Op 18 september 2025 heeft de kinderrechter van de Rechtbank Noord-Holland, zittingsplaats Alkmaar, uitspraak gedaan in een zaak betreffende de opheffing van de ondertoezichtstelling van twee minderjarigen, [de minderjarige 1] en [de minderjarige 2]. De gecertificeerde instelling Leger des Heils Jeugdbescherming & Reclassering (hierna: de GI) had verzocht om de ondertoezichtstelling op te heffen, omdat deze volgens hen niet had geleid tot verbetering van de situatie van de kinderen. De ouders van de minderjarigen waren niet verschenen op de zitting en hadden geen medewerking verleend aan de hulpverlening, wat de GI als belemmerend ervoer voor de ontwikkeling van de kinderen.
De kinderrechter heeft vastgesteld dat de zorgen rondom de minderjarigen nog steeds bestaan en dat er onduidelijkheid is over hun verblijfplaats. De ouders hebben al het contact met de GI verbroken en de aanmelding van [de minderjarige 2] bij het ROC is mislukt. De kinderrechter oordeelde dat de GI nog een laatste poging moet ondernemen om in contact te komen met het gezin en dat de ondertoezichtstelling in stand moet blijven tot 15 oktober 2025. De kinderrechter heeft het verzoek van de GI om de ondertoezichtstelling op te heffen afgewezen, omdat de situatie van de kinderen nog te kwetsbaar is en er nog geen schriftelijke aanwijzing is gegeven.
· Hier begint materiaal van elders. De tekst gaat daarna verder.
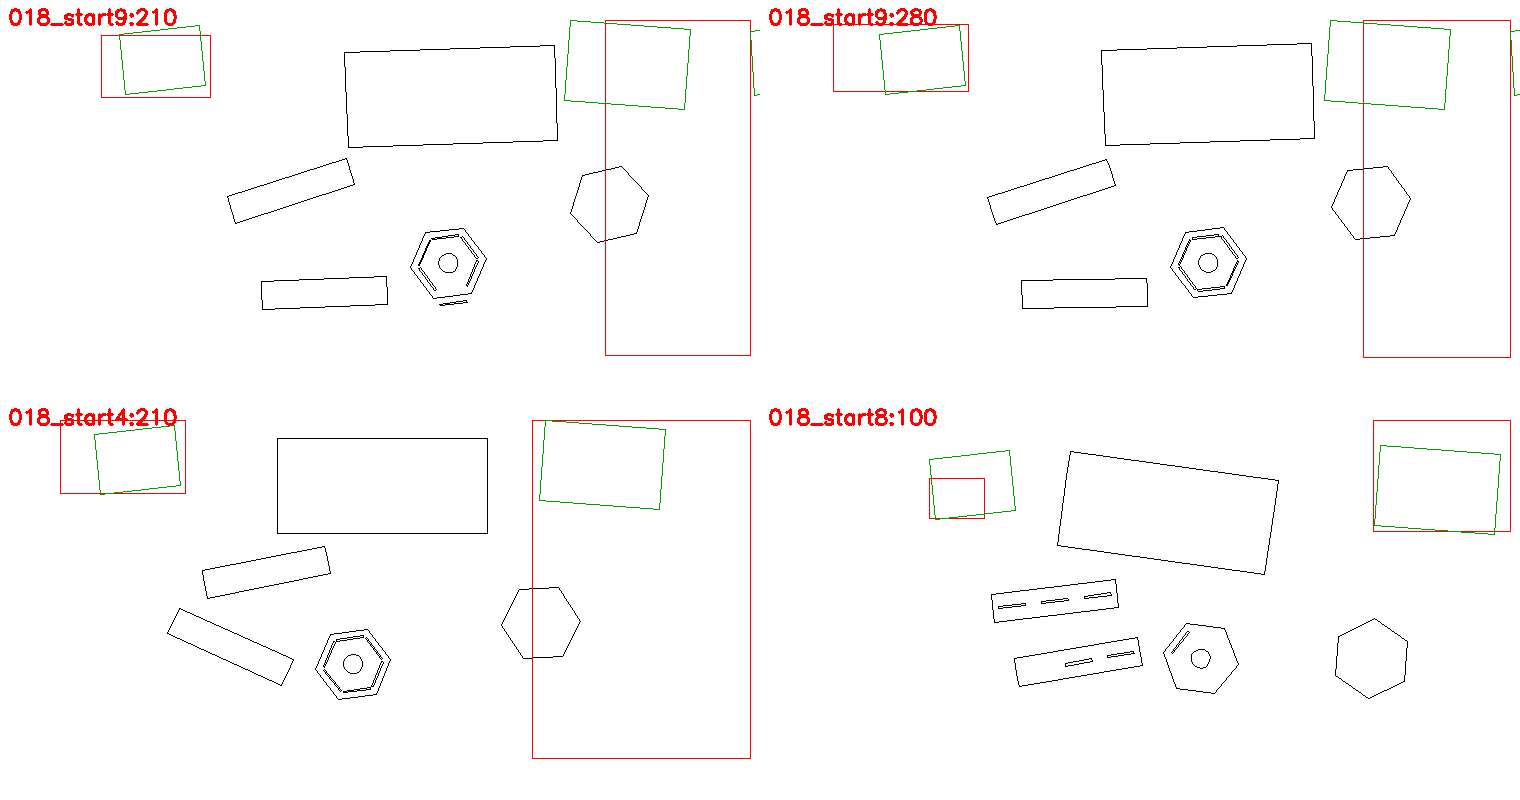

De beslissing is openbaar uitgesproken en de kinderrechter heeft benadrukt dat het belangrijk is dat de GI blijft proberen om de ouders en kinderen te bereiken, gezien de toegenomen zorgen door de dakloosheid van de ouders. De kinderrechter heeft de ouders aangespoord om samen te werken met de GI en de hulpverlening te accepteren, om zo de ontwikkeling van de kinderen te waarborgen.